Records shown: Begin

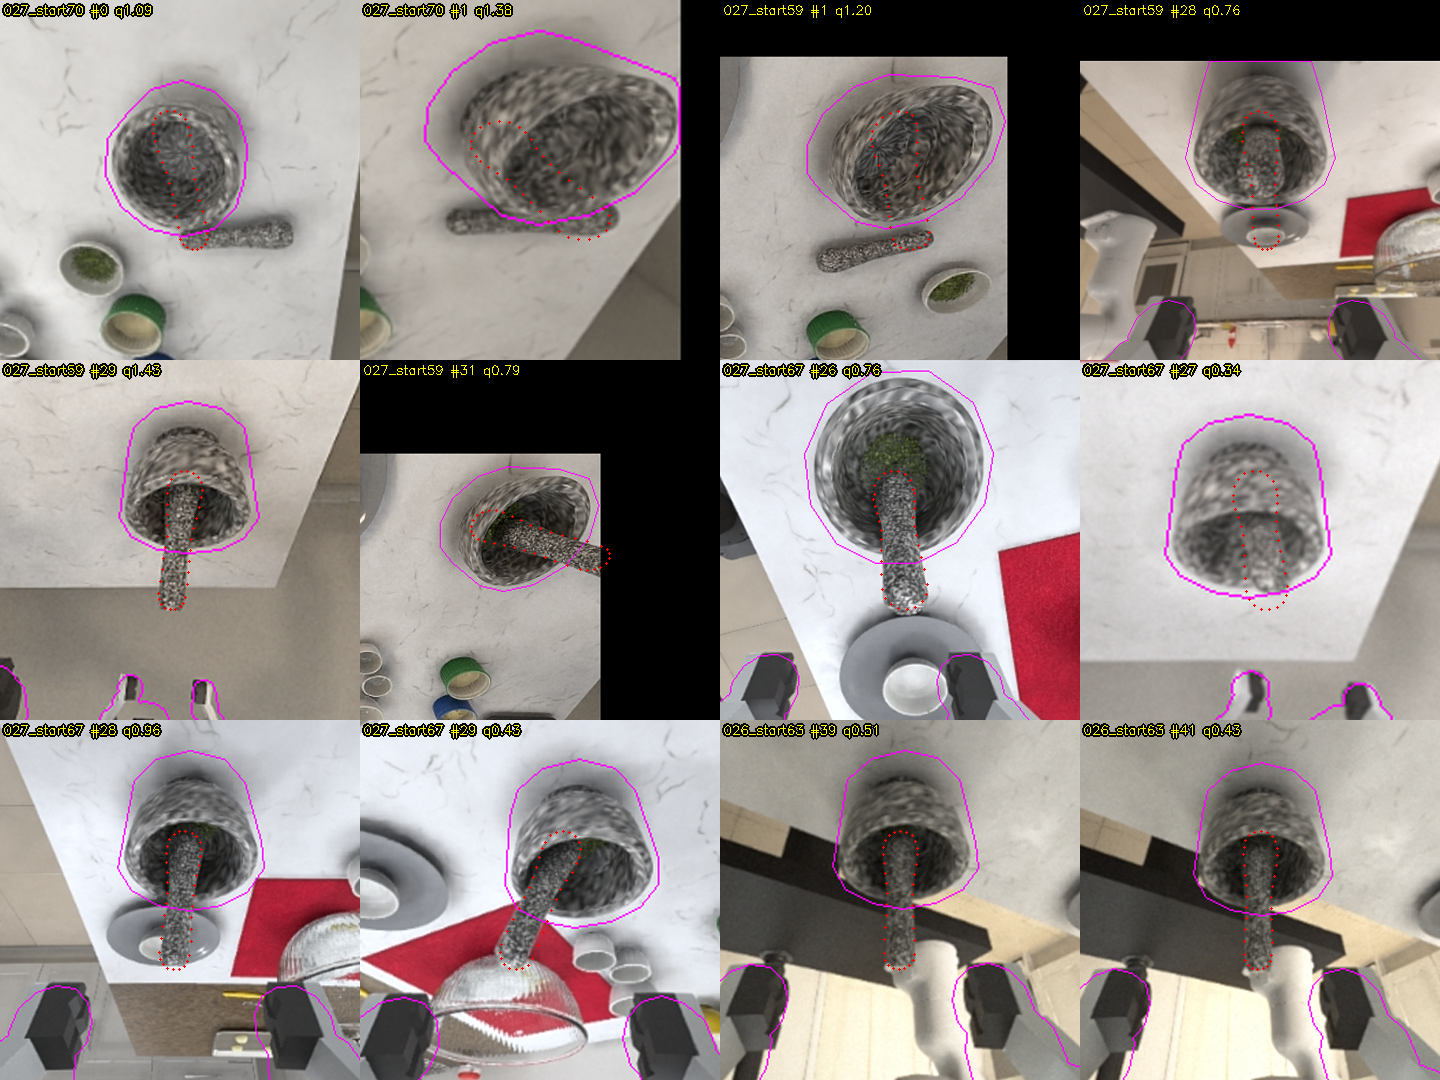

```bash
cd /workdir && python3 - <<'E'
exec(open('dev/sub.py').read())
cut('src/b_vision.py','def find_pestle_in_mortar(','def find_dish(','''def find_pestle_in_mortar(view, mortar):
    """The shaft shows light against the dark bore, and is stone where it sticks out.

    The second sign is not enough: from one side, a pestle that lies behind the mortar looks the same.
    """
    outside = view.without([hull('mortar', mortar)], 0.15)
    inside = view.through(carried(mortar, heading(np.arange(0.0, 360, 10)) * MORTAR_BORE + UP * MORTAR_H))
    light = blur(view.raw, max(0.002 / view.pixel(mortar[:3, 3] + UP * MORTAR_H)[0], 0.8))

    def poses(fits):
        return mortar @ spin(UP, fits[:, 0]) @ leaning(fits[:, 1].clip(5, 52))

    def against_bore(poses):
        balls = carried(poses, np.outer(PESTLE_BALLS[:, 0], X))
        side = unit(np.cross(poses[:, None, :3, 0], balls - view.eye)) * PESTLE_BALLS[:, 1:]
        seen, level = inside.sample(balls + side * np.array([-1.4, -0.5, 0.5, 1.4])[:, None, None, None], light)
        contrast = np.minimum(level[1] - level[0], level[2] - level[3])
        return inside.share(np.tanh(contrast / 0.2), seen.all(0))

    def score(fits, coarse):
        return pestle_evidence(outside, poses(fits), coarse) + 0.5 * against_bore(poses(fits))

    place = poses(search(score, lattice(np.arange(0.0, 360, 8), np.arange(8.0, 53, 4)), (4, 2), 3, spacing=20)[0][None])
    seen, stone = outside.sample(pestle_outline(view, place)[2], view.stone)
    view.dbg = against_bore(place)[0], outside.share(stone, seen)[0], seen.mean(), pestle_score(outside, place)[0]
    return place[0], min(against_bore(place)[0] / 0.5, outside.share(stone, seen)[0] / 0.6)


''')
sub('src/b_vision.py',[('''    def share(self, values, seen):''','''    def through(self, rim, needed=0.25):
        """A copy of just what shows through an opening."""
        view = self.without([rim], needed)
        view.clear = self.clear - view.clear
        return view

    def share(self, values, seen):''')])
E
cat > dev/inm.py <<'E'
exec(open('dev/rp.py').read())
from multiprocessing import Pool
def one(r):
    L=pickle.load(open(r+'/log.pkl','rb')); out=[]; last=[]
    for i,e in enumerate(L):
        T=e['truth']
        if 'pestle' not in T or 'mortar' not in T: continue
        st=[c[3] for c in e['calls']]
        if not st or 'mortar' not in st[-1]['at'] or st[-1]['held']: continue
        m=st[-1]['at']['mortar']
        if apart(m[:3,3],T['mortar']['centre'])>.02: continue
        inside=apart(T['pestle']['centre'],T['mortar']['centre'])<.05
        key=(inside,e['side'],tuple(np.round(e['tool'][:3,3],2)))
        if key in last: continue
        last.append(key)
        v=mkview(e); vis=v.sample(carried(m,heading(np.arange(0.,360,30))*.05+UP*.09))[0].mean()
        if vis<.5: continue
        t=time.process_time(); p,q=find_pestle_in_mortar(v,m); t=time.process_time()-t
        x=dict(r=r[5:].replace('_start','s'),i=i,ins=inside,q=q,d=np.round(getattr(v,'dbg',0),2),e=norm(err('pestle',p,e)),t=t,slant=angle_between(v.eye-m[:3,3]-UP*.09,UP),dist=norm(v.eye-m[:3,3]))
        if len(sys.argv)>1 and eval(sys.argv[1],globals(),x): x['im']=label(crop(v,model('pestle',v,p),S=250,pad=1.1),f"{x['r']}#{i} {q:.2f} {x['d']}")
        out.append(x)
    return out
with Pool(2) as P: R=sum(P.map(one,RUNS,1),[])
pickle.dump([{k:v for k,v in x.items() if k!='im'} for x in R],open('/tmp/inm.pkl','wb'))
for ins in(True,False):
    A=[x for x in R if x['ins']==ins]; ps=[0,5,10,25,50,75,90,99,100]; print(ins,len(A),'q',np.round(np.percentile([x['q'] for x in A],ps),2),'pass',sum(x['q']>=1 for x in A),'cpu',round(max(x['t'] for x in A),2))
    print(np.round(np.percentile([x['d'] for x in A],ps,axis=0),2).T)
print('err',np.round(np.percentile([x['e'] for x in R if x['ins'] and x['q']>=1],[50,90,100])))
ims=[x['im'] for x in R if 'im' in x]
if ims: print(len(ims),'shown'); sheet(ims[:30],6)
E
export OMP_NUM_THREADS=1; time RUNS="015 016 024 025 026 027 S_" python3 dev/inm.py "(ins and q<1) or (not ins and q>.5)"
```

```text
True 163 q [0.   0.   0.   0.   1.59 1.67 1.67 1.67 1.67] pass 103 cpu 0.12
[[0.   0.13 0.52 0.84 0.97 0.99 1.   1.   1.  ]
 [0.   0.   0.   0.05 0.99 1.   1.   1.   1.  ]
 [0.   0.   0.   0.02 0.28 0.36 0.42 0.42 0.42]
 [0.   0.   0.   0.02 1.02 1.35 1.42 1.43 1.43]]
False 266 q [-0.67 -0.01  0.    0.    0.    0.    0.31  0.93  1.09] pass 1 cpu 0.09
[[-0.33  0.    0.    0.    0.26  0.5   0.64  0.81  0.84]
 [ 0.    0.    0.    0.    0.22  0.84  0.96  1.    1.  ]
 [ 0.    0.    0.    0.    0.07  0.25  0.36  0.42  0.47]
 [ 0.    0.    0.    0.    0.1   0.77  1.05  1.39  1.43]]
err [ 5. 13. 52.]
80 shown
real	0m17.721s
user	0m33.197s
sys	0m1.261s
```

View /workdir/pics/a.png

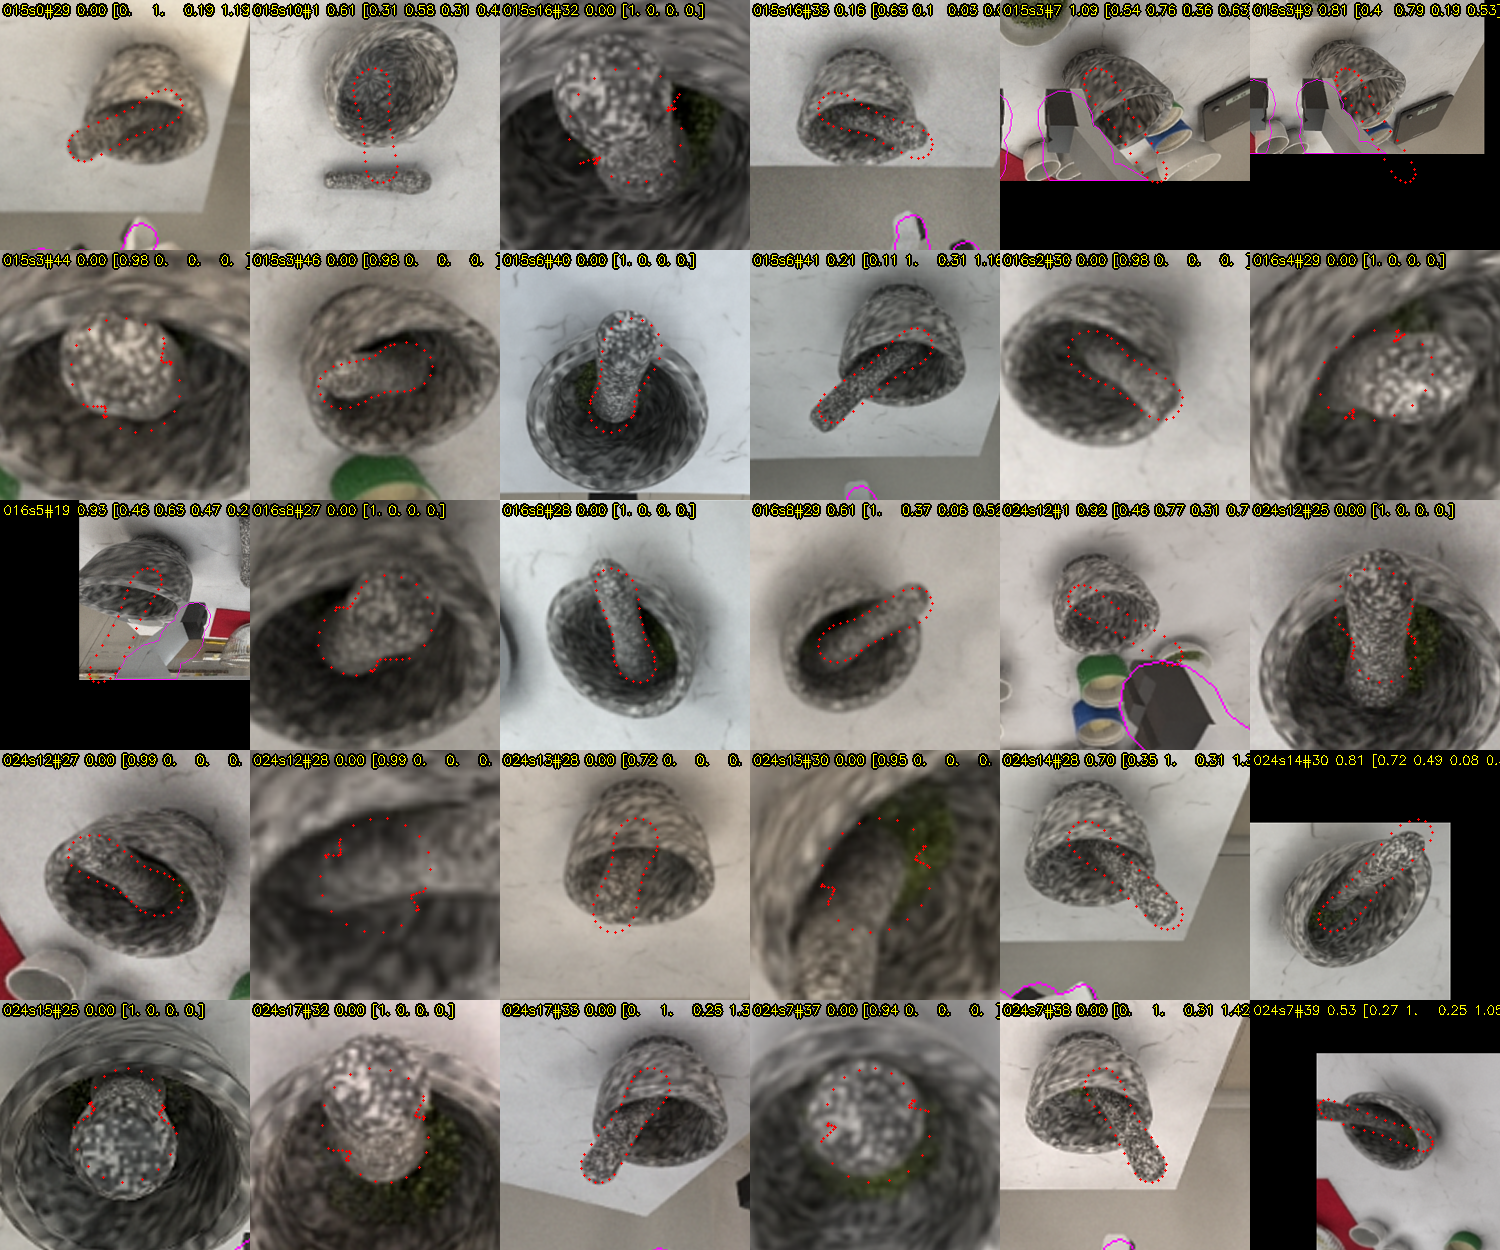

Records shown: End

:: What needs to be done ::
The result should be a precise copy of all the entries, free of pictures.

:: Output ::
```bash
cd /workdir && python3 - <<'E'
exec(open('dev/sub.py').read())
cut('src/b_vision.py','def find_pestle_in_mortar(','def find_dish(','''def find_pestle_in_mortar(view, mortar):
    """The shaft shows light against the dark bore, and is stone where it sticks out.

    The second sign is not enough: from one side, a pestle that lies behind the mortar looks the same.
    """
    outside = view.without([hull('mortar', mortar)], 0.15)
    inside = view.through(carried(mortar, heading(np.arange(0.0, 360, 10)) * MORTAR_BORE + UP * MORTAR_H))
    light = blur(view.raw, max(0.002 / view.pixel(mortar[:3, 3] + UP * MORTAR_H)[0], 0.8))

    def poses(fits):
        return mortar @ spin(UP, fits[:, 0]) @ leaning(fits[:, 1].clip(5, 52))

    def against_bore(poses):
        balls = carried(poses, np.outer(PESTLE_BALLS[:, 0], X))
        side = unit(np.cross(poses[:, None, :3, 0], balls - view.eye)) * PESTLE_BALLS[:, 1:]
        seen, level = inside.sample(balls + side * np.array([-1.4, -0.5, 0.5, 1.4])[:, None, None, None], light)
        contrast = np.minimum(level[1] - level[0], level[2] - level[3])
        return inside.share(np.tanh(contrast / 0.2), seen.all(0))

    def score(fits, coarse):
        return pestle_evidence(outside, poses(fits), coarse) + 0.5 * against_bore(poses(fits))

    place = poses(search(score, lattice(np.arange(0.0, 360, 8), np.arange(8.0, 53, 4)), (4, 2), 3, spacing=20)[0][None])
    seen, stone = outside.sample(pestle_outline(view, place)[2], view.stone)
    view.dbg = against_bore(place)[0], outside.share(stone, seen)[0], seen.mean(), pestle_score(outside, place)[0]
    return place[0], min(against_bore(place)[0] / 0.5, outside.share(stone, seen)[0] / 0.6)


''')
sub('src/b_vision.py',[('''    def share(self, values, seen):''','''    def through(self, rim, needed=0.25):
        """A copy of just what shows through an opening."""
        view = self.without([rim], needed)
        view.clear = self.clear - view.clear
        return view

    def share(self, values, seen):''')])
E
cat > dev/inm.py <<'E'
exec(open('dev/rp.py').read())
from multiprocessing import Pool
def one(r):
    L=pickle.load(open(r+'/log.pkl','rb')); out=[]; last=[]
    for i,e in enumerate(L):
        T=e['truth']
        if 'pestle' not in T or 'mortar' not in T: continue
        st=[c[3] for c in e['calls']]
        if not st or 'mortar' not in st[-1]['at'] or st[-1]['held']: continue
        m=st[-1]['at']['mortar']
        if apart(m[:3,3],T['mortar']['centre'])>.02: continue
        inside=apart(T['pestle']['centre'],T['mortar']['centre'])<.05
        key=(inside,e['side'],tuple(np.round(e['tool'][:3,3],2)))
        if key in last: continue
        last.append(key)
        v=mkview(e); vis=v.sample(carried(m,heading(np.arange(0.,360,30))*.05+UP*.09))[0].mean()
        if vis<.5: continue
        t=time.process_time(); p,q=find_pestle_in_mortar(v,m); t=time.process_time()-t
        x=dict(r=r[5:].replace('_start','s'),i=i,ins=inside,q=q,d=np.round(getattr(v,'dbg',0),2),e=norm(err('pestle',p,e)),t=t,slant=angle_between(v.eye-m[:3,3]-UP*.09,UP),dist=norm(v.eye-m[:3,3]))
        if len(sys.argv)>1 and eval(sys.argv[1],globals(),x): x['im']=label(crop(v,model('pestle',v,p),S=250,pad=1.1),f"{x['r']}#{i} {q:.2f} {x['d']}")
        out.append(x)
    return out
with Pool(2) as P: R=sum(P.map(one,RUNS,1),[])
pickle.dump([{k:v for k,v in x.items() if k!='im'} for x in R],open('/tmp/inm.pkl','wb'))
for ins in(True,False):
    A=[x for x in R if x['ins']==ins]; ps=[0,5,10,25,50,75,90,99,100]; print(ins,len(A),'q',np.round(np.percentile([x['q'] for x in A],ps),2),'pass',sum(x['q']>=1 for x in A),'cpu',round(max(x['t'] for x in A),2))
    print(np.round(np.percentile([x['d'] for x in A],ps,axis=0),2).T)
print('err',np.round(np.percentile([x['e'] for x in R if x['ins'] and x['q']>=1],[50,90,100])))
ims=[x['im'] for x in R if 'im' in x]
if ims: print(len(ims),'shown'); sheet(ims[:30],6)
E
export OMP_NUM_THREADS=1; time RUNS="015 016 024 025 026 027 S_" python3 dev/inm.py "(ins and q<1) or (not ins and q>.5)"
```

```text
True 163 q [0.   0.   0.   0.   1.59 1.67 1.67 1.67 1.67] pass 103 cpu 0.12
[[0.   0.13 0.52 0.84 0.97 0.99 1.   1.   1.  ]
 [0.   0.   0.   0.05 0.99 1.   1.   1.   1.  ]
 [0.   0.   0.   0.02 0.28 0.36 0.42 0.42 0.42]
 [0.   0.   0.   0.02 1.02 1.35 1.42 1.43 1.43]]
False 266 q [-0.67 -0.01  0.    0.    0.    0.    0.31  0.93  1.09] pass 1 cpu 0.09
[[-0.33  0.    0.    0.    0.26  0.5   0.64  0.81  0.84]
 [ 0.    0.    0.    0.    0.22  0.84  0.96  1.    1.  ]
 [ 0.    0.    0.    0.    0.07  0.25  0.36  0.42  0.47]
 [ 0.    0.    0.    0.    0.1   0.77  1.05  1.39  1.43]]
err [ 5. 13. 52.]
80 shown
real	0m17.721s
user	0m33.197s
sys	0m1.261s
```

View /workdir/pics/a.png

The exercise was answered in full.